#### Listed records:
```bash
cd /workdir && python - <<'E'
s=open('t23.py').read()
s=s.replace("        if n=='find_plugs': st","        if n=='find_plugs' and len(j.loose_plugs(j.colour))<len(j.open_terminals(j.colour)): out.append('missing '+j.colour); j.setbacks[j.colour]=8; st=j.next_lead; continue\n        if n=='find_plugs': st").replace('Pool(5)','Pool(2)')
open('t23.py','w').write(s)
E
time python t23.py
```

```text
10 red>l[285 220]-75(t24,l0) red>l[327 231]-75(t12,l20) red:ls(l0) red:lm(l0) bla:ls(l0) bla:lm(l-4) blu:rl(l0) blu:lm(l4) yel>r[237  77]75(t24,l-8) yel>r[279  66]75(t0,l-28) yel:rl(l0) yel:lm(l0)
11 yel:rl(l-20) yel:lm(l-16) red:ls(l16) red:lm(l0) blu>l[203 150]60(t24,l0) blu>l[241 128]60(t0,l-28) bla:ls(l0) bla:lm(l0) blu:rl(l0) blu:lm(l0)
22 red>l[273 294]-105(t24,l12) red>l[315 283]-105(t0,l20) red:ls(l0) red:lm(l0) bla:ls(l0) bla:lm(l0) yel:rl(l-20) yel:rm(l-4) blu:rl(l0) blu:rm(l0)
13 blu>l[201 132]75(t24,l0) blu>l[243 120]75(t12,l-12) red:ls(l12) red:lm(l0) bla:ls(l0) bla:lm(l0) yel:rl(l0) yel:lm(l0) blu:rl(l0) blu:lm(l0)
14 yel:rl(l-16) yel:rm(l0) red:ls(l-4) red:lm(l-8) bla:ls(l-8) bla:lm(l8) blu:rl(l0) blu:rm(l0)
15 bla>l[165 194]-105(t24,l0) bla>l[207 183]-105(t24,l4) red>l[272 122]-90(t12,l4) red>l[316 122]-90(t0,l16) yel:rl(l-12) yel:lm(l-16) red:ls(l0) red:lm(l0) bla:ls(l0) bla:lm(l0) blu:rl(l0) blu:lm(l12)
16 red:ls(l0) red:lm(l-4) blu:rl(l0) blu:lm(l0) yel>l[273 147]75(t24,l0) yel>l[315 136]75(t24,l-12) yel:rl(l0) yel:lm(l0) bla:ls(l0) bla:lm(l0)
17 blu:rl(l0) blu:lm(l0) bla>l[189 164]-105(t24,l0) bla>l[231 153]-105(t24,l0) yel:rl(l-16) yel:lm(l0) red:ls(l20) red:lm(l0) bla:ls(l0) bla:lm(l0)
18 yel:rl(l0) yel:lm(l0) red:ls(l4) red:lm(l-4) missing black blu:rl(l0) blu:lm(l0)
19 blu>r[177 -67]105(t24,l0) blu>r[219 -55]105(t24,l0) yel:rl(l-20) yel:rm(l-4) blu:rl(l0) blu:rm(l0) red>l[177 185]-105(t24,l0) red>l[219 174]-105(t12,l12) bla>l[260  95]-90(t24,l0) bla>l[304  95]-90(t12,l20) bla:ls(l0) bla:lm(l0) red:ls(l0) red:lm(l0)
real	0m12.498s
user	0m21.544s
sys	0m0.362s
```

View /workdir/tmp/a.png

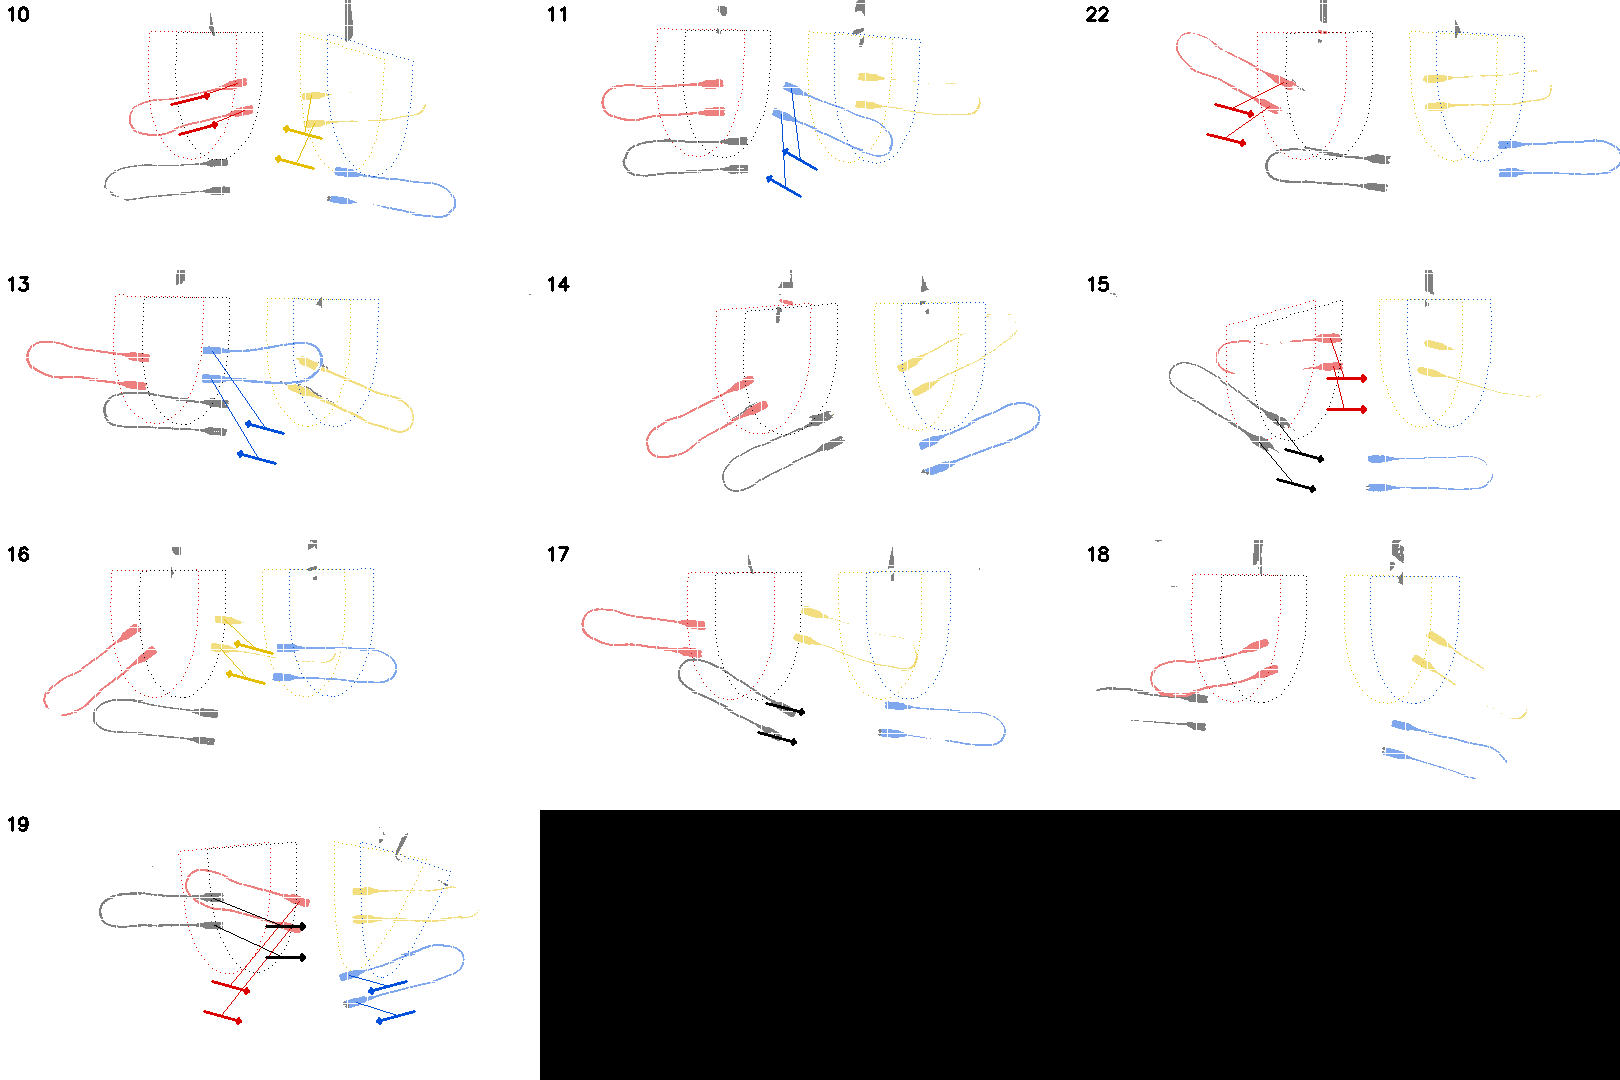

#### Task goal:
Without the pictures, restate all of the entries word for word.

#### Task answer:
```bash
cd /workdir && python - <<'E'
s=open('t23.py').read()
s=s.replace("        if n=='find_plugs': st","        if n=='find_plugs' and len(j.loose_plugs(j.colour))<len(j.open_terminals(j.colour)): out.append('missing '+j.colour); j.setbacks[j.colour]=8; st=j.next_lead; continue\n        if n=='find_plugs': st").replace('Pool(5)','Pool(2)')
open('t23.py','w').write(s)
E
time python t23.py
```

```text
10 red>l[285 220]-75(t24,l0) red>l[327 231]-75(t12,l20) red:ls(l0) red:lm(l0) bla:ls(l0) bla:lm(l-4) blu:rl(l0) blu:lm(l4) yel>r[237  77]75(t24,l-8) yel>r[279  66]75(t0,l-28) yel:rl(l0) yel:lm(l0)
11 yel:rl(l-20) yel:lm(l-16) red:ls(l16) red:lm(l0) blu>l[203 150]60(t24,l0) blu>l[241 128]60(t0,l-28) bla:ls(l0) bla:lm(l0) blu:rl(l0) blu:lm(l0)
22 red>l[273 294]-105(t24,l12) red>l[315 283]-105(t0,l20) red:ls(l0) red:lm(l0) bla:ls(l0) bla:lm(l0) yel:rl(l-20) yel:rm(l-4) blu:rl(l0) blu:rm(l0)
13 blu>l[201 132]75(t24,l0) blu>l[243 120]75(t12,l-12) red:ls(l12) red:lm(l0) bla:ls(l0) bla:lm(l0) yel:rl(l0) yel:lm(l0) blu:rl(l0) blu:lm(l0)
14 yel:rl(l-16) yel:rm(l0) red:ls(l-4) red:lm(l-8) bla:ls(l-8) bla:lm(l8) blu:rl(l0) blu:rm(l0)
15 bla>l[165 194]-105(t24,l0) bla>l[207 183]-105(t24,l4) red>l[272 122]-90(t12,l4) red>l[316 122]-90(t0,l16) yel:rl(l-12) yel:lm(l-16) red:ls(l0) red:lm(l0) bla:ls(l0) bla:lm(l0) blu:rl(l0) blu:lm(l12)
16 red:ls(l0) red:lm(l-4) blu:rl(l0) blu:lm(l0) yel>l[273 147]75(t24,l0) yel>l[315 136]75(t24,l-12) yel:rl(l0) yel:lm(l0) bla:ls(l0) bla:lm(l0)
17 blu:rl(l0) blu:lm(l0) bla>l[189 164]-105(t24,l0) bla>l[231 153]-105(t24,l0) yel:rl(l-16) yel:lm(l0) red:ls(l20) red:lm(l0) bla:ls(l0) bla:lm(l0)
18 yel:rl(l0) yel:lm(l0) red:ls(l4) red:lm(l-4) missing black blu:rl(l0) blu:lm(l0)
19 blu>r[177 -67]105(t24,l0) blu>r[219 -55]105(t24,l0) yel:rl(l-20) yel:rm(l-4) blu:rl(l0) blu:rm(l0) red>l[177 185]-105(t24,l0) red>l[219 174]-105(t12,l12) bla>l[260  95]-90(t24,l0) bla>l[304  95]-90(t12,l20) bla:ls(l0) bla:lm(l0) red:ls(l0) red:lm(l0)
real	0m12.498s
user	0m21.544s
sys	0m0.362s
```

View /workdir/tmp/a.png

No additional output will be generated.